Йосип откинулся на стуле.
Собака устроилась в корзине, и Йосип видел только поднятое вверх мятое ухо.
Из распахнутого зарешеченного окна слышались крики чаек, мужские голоса и треск проезжающей тачки.
Он скрестил пальцы на лысеющем затылке и задумался.
Поскольку приходившие в голову мысли ему не нравились, да и поза оказалась не самой удобной, Йосип опустил руки.
Окровавленная форма Андрея висела на подлокотнике того самого стула, где сидел Йосип, — рука невольно скользнула по ткани вниз, будто бы в свой собственный китель. Он ощупал внутренний карман, осторожно вытащил кошелек и раскрыл его. Там оказалась крупная сумма в динарах и одна купюра в пятьдесят фунтов с портретом королевы Елизаветы.
— Да твой хозяин, выходит, негодяй, — сообщил он суке, которая подняла голову и теперь угрюмо за ним наблюдала. — Он вор. Преступник. А ведь так и не скажешь.

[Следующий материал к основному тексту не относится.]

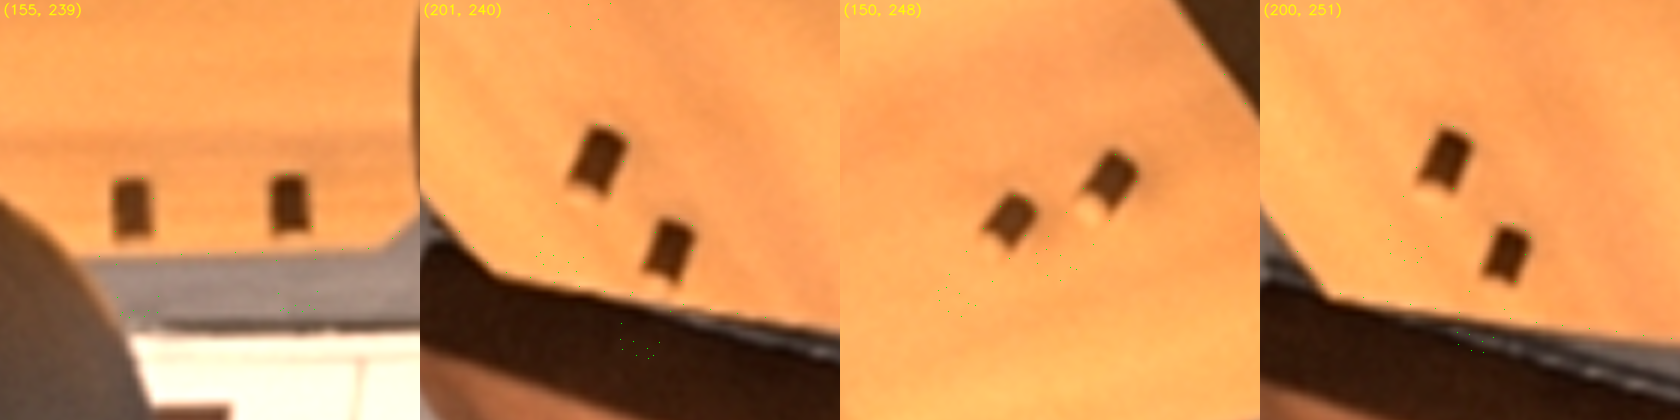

Йосип подумал, что Андрею теперь едва ли пригодятся его вещи — почтовые сумки, форменный
С другой стороны, писать заявление на человека, когда он, вполне возможно, лежит в коме, бессердечно.
Весь компромат — вскрытые письма и купюру — он оставит у себя; Андрей выйдет из больницы, и тогда можно будет подумать, как быть дальше.
Йосип подлил воды в миску и погладил Лайку по голове.
— Завтра вернусь, — пообещал он. — Ты тут вообще ни при чем.
Положив узкую морду на край корзинки, она вытаращила на него глаза, глядя, как он уходит. Жизнь у Лайки — сплошной стресс.
У Марио серьезная работа и большая семья, поэтому Лайку каждый день выгуливал Йосип. Когда банки с лососем закончились, он пополнил запасы. Псину приходилось держать на поводке, потому что собачником он был никудышным и переживал, как бы она не сбежала. Нехватка движения для уиппета сродни наказанию, поэтому, когда новый хозяин смотрел вниз, она тут же трусила на другую сторону. Собака его боится — это очевидно, хоть и непонятно почему.
В свой выходной Йосип решил прогуляться с Лайкой аж до самого бетонного блока на Миклоша Зриньи. Неделей ранее вместо требуемых денег он оставил под камнем записку, в которой просил об отсрочке. На удивление, записка так и лежала нетронутая. Йосип растерялся. А что, если шантажист нарочно оставил ее в знак отказа? Во всяком случае, никаких шагов негодяй не предпринял — жена Йосипа по-прежнему бранилась и распекала мужа, но не так, как могла бы, если бы знала о любовнице.
Когда Йосип на несколько дней исчезал из дома, она всякий раз камня на камне не оставляла от его объяснений. Турнир по шахматам, железнодорожные курсы, поездка в клинику с артрозом? В ее картине мира все незыблемо. Если мужа нет дома, значит, он ей изменяет. И точка.
Придумывая самые разные города, Йосип никогда не упоминал Загреб — само название для него было свято; впрочем, никакого смысла в подобной скрытности не имелось — он прекрасно знал, что жена не в состоянии что-либо предпринять. Почти безграмотная, она практически не выходила из дому, разве что в аптеку на углу, а соседки давно ее сторонились. Полная неспособность жены взаимодействовать с реальностью, от которой он так страдал, в то же время гарантировала ему полную безнаказанность.
Воспользовавшись паузой, Лайка присела сделать свои дела. Она снова смотрела на него, вылупив испуганные глаза, и из-за требуемого напряжения выпячивала их еще сильнее. Собака никогда не поворачивалась к нему спиной, будто боялась, что он причинит ей вред.
— Умница, — похвалил Йосип и огляделся, не торопясь вытаскивать из внутреннего кармана конверт с деньгами. Пришлось поменять купюру в пятьдесят фунтов. Вокруг никого, стрекочут сверчки, югославский флаг на флагштоке крепости обвис, море неподвижное и лишь кое-где морщинится от легкого, не долетающего до суши бриза.
Йосип приподнял блок и забрал свою записку, положив на ее место конверт с деньгами.
— Ну вот, — обратился он к собаке. — Избавились от него хоть на время.
Лайка мотнула повисшим хвостом, даже не удосужившись вильнуть как полагается.